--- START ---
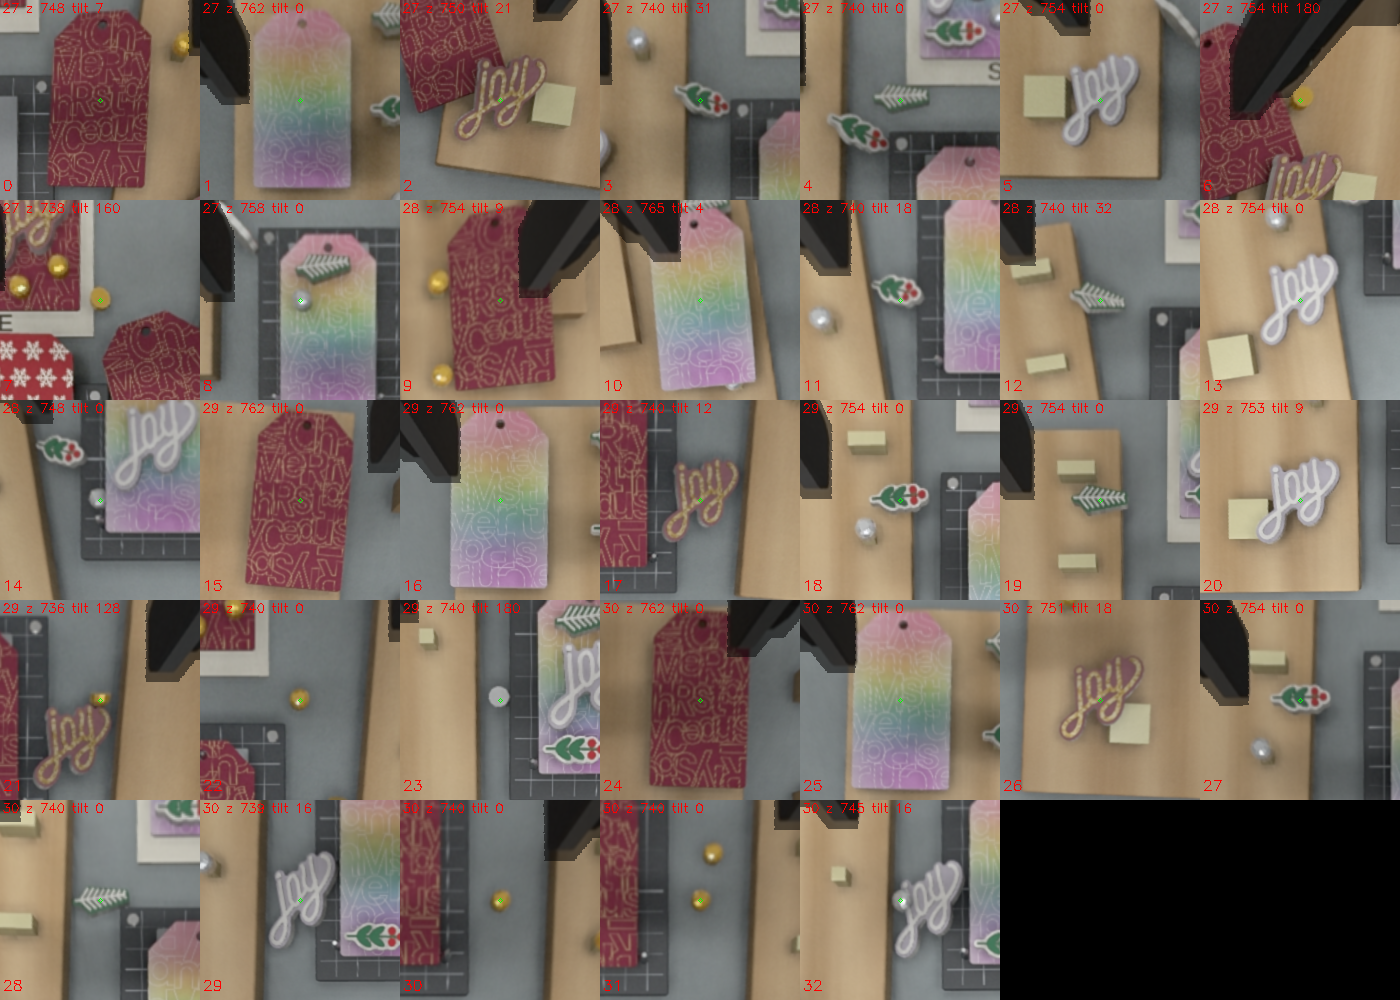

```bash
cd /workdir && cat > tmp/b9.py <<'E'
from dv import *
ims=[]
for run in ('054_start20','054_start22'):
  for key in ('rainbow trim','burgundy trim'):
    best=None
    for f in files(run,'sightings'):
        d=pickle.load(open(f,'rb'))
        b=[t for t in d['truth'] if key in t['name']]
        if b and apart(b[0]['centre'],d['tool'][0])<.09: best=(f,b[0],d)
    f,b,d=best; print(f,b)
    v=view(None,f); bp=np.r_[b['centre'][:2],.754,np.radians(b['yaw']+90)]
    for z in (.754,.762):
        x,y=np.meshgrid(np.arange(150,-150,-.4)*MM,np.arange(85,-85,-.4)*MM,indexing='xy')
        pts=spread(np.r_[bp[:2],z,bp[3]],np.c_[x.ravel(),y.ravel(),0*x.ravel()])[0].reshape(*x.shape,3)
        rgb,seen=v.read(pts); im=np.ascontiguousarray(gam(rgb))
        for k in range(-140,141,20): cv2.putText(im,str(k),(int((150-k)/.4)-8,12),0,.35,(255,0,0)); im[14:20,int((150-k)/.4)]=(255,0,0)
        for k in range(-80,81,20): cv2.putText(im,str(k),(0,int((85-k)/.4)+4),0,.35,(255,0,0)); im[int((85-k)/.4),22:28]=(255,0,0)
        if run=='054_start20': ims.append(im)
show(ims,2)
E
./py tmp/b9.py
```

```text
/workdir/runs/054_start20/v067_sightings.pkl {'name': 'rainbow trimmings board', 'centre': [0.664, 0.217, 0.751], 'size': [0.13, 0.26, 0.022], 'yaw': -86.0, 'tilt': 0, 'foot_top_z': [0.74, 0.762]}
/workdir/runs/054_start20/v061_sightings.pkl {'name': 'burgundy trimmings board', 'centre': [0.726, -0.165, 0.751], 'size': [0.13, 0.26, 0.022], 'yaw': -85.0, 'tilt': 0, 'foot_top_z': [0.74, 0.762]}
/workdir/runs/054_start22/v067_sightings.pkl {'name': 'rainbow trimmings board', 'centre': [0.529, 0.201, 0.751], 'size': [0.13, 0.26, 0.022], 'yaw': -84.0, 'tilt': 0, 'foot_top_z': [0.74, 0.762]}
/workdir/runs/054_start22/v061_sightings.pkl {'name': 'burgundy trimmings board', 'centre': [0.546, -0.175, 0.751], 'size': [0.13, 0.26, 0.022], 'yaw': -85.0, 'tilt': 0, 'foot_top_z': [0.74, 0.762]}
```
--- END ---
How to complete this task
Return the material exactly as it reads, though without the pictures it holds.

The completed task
```bash
cd /workdir && cat > tmp/b9.py <<'E'
from dv import *
ims=[]
for run in ('054_start20','054_start22'):
  for key in ('rainbow trim','burgundy trim'):
    best=None
    for f in files(run,'sightings'):
        d=pickle.load(open(f,'rb'))
        b=[t for t in d['truth'] if key in t['name']]
        if b and apart(b[0]['centre'],d['tool'][0])<.09: best=(f,b[0],d)
    f,b,d=best; print(f,b)
    v=view(None,f); bp=np.r_[b['centre'][:2],.754,np.radians(b['yaw']+90)]
    for z in (.754,.762):
        x,y=np.meshgrid(np.arange(150,-150,-.4)*MM,np.arange(85,-85,-.4)*MM,indexing='xy')
        pts=spread(np.r_[bp[:2],z,bp[3]],np.c_[x.ravel(),y.ravel(),0*x.ravel()])[0].reshape(*x.shape,3)
        rgb,seen=v.read(pts); im=np.ascontiguousarray(gam(rgb))
        for k in range(-140,141,20): cv2.putText(im,str(k),(int((150-k)/.4)-8,12),0,.35,(255,0,0)); im[14:20,int((150-k)/.4)]=(255,0,0)
        for k in range(-80,81,20): cv2.putText(im,str(k),(0,int((85-k)/.4)+4),0,.35,(255,0,0)); im[int((85-k)/.4),22:28]=(255,0,0)
        if run=='054_start20': ims.append(im)
show(ims,2)
E
./py tmp/b9.py
```

```text
/workdir/runs/054_start20/v067_sightings.pkl {'name': 'rainbow trimmings board', 'centre': [0.664, 0.217, 0.751], 'size': [0.13, 0.26, 0.022], 'yaw': -86.0, 'tilt': 0, 'foot_top_z': [0.74, 0.762]}
/workdir/runs/054_start20/v061_sightings.pkl {'name': 'burgundy trimmings board', 'centre': [0.726, -0.165, 0.751], 'size': [0.13, 0.26, 0.022], 'yaw': -85.0, 'tilt': 0, 'foot_top_z': [0.74, 0.762]}
/workdir/runs/054_start22/v067_sightings.pkl {'name': 'rainbow trimmings board', 'centre': [0.529, 0.201, 0.751], 'size': [0.13, 0.26, 0.022], 'yaw': -84.0, 'tilt': 0, 'foot_top_z': [0.74, 0.762]}
/workdir/runs/054_start22/v061_sightings.pkl {'name': 'burgundy trimmings board', 'centre': [0.546, -0.175, 0.751], 'size': [0.13, 0.26, 0.022], 'yaw': -85.0, 'tilt': 0, 'foot_top_z': [0.74, 0.762]}
```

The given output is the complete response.